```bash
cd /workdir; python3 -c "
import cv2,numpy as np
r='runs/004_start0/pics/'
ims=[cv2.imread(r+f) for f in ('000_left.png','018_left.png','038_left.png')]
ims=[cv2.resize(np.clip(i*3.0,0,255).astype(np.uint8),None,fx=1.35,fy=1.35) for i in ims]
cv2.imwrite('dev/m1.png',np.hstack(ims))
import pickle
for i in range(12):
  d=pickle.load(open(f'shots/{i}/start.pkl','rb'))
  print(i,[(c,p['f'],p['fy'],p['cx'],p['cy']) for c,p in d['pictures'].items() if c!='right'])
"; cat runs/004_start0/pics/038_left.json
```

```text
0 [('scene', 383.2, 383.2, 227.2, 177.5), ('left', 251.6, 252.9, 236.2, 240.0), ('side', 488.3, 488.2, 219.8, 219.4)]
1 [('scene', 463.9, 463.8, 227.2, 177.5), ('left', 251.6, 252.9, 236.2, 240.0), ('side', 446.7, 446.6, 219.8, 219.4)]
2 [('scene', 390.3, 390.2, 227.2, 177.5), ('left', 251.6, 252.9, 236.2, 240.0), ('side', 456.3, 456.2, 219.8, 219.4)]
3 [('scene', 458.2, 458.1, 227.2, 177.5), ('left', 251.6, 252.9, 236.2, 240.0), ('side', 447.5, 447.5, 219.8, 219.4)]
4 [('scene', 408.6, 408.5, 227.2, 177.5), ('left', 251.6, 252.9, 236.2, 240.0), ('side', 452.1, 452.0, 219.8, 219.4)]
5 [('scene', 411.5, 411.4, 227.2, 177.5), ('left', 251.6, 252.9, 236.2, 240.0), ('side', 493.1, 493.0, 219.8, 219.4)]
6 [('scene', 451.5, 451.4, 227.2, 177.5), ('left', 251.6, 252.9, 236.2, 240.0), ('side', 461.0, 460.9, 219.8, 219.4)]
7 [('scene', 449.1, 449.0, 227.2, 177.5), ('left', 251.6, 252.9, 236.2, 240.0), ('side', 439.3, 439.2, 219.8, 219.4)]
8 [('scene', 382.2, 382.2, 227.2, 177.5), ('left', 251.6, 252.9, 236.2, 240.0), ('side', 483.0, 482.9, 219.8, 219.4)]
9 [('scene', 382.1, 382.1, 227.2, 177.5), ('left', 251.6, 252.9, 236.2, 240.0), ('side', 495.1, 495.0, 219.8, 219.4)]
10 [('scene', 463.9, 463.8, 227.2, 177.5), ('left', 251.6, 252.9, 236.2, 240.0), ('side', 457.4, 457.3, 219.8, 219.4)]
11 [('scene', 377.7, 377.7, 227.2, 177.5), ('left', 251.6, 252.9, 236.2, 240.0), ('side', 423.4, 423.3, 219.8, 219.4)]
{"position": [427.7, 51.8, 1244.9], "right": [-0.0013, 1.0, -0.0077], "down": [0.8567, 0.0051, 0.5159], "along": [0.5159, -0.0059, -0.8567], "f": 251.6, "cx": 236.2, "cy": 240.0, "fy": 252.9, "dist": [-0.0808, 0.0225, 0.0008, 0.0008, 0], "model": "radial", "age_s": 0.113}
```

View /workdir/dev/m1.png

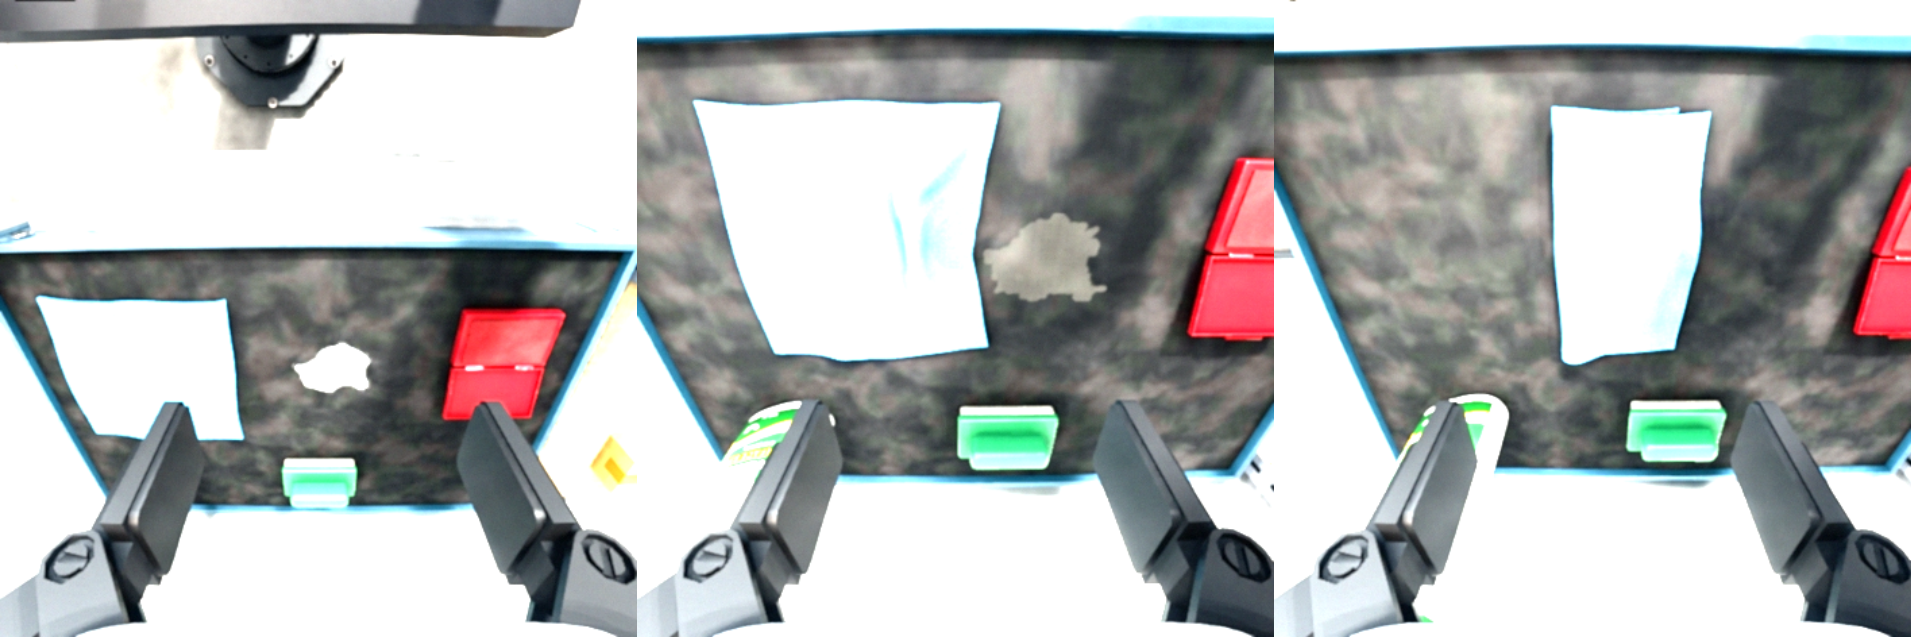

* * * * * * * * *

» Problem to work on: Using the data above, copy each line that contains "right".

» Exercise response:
  print(i,[(c,p['f'],p['fy'],p['cx'],p['cy']) for c,p in d['pictures'].items() if c!='right'])
{"position": [427.7, 51.8, 1244.9], "right": [-0.0013, 1.0, -0.0077], "down": [0.8567, 0.0051, 0.5159], "along": [0.5159, -0.0059, -0.8567], "f": 251.6, "cx": 236.2, "cy": 240.0, "fy": 252.9, "dist": [-0.0808, 0.0225, 0.0008, 0.0008, 0], "model": "radial", "age_s": 0.113}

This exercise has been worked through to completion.